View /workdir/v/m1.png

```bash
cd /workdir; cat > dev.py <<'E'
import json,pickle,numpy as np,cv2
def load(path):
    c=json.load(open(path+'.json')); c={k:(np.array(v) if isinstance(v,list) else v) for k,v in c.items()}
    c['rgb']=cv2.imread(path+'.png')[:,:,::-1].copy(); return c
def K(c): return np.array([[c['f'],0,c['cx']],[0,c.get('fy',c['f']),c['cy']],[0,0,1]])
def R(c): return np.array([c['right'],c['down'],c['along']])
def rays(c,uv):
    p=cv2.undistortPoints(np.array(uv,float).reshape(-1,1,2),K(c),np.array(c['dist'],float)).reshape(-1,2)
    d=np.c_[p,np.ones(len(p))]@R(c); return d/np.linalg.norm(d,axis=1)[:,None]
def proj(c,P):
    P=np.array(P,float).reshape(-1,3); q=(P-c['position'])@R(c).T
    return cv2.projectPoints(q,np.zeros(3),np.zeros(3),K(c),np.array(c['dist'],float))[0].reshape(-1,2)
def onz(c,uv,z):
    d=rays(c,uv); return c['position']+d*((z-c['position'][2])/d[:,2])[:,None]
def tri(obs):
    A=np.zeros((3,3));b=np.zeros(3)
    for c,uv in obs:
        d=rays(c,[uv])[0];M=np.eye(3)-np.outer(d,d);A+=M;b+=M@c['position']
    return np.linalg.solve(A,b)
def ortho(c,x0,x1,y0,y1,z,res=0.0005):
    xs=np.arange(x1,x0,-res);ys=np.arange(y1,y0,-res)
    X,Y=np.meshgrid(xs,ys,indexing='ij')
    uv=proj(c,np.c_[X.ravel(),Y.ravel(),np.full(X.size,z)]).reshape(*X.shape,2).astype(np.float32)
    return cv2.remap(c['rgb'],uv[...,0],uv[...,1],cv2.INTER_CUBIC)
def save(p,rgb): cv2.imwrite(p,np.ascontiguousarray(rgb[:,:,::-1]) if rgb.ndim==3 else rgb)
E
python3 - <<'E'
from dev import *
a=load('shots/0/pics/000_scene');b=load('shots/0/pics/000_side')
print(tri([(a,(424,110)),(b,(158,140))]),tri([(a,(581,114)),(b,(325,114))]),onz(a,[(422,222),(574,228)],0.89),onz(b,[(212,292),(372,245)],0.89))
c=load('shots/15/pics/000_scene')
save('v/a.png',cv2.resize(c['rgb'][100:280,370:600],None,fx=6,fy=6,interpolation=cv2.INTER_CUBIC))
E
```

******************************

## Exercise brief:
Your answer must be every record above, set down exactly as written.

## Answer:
View /workdir/v/m1.png

```bash
cd /workdir; cat > dev.py <<'E'
import json,pickle,numpy as np,cv2
def load(path):
    c=json.load(open(path+'.json')); c={k:(np.array(v) if isinstance(v,list) else v) for k,v in c.items()}
    c['rgb']=cv2.imread(path+'.png')[:,:,::-1].copy(); return c
def K(c): return np.array([[c['f'],0,c['cx']],[0,c.get('fy',c['f']),c['cy']],[0,0,1]])
def R(c): return np.array([c['right'],c['down'],c['along']])
def rays(c,uv):
    p=cv2.undistortPoints(np.array(uv,float).reshape(-1,1,2),K(c),np.array(c['dist'],float)).reshape(-1,2)
    d=np.c_[p,np.ones(len(p))]@R(c); return d/np.linalg.norm(d,axis=1)[:,None]
def proj(c,P):
    P=np.array(P,float).reshape(-1,3); q=(P-c['position'])@R(c).T
    return cv2.projectPoints(q,np.zeros(3),np.zeros(3),K(c),np.array(c['dist'],float))[0].reshape(-1,2)
def onz(c,uv,z):
    d=rays(c,uv); return c['position']+d*((z-c['position'][2])/d[:,2])[:,None]
def tri(obs):
    A=np.zeros((3,3));b=np.zeros(3)
    for c,uv in obs:
        d=rays(c,[uv])[0];M=np.eye(3)-np.outer(d,d);A+=M;b+=M@c['position']
    return np.linalg.solve(A,b)
def ortho(c,x0,x1,y0,y1,z,res=0.0005):
    xs=np.arange(x1,x0,-res);ys=np.arange(y1,y0,-res)
    X,Y=np.meshgrid(xs,ys,indexing='ij')
    uv=proj(c,np.c_[X.ravel(),Y.ravel(),np.full(X.size,z)]).reshape(*X.shape,2).astype(np.float32)
    return cv2.remap(c['rgb'],uv[...,0],uv[...,1],cv2.INTER_CUBIC)
def save(p,rgb): cv2.imwrite(p,np.ascontiguousarray(rgb[:,:,::-1]) if rgb.ndim==3 else rgb)
E
python3 - <<'E'
from dev import *
a=load('shots/0/pics/000_scene');b=load('shots/0/pics/000_side')
print(tri([(a,(424,110)),(b,(158,140))]),tri([(a,(581,114)),(b,(325,114))]),onz(a,[(422,222),(574,228)],0.89),onz(b,[(212,292),(372,245)],0.89))
c=load('shots/15/pics/000_scene')
save('v/a.png',cv2.resize(c['rgb'][100:280,370:600],None,fx=6,fy=6,interpolation=cv2.INTER_CUBIC))
E
```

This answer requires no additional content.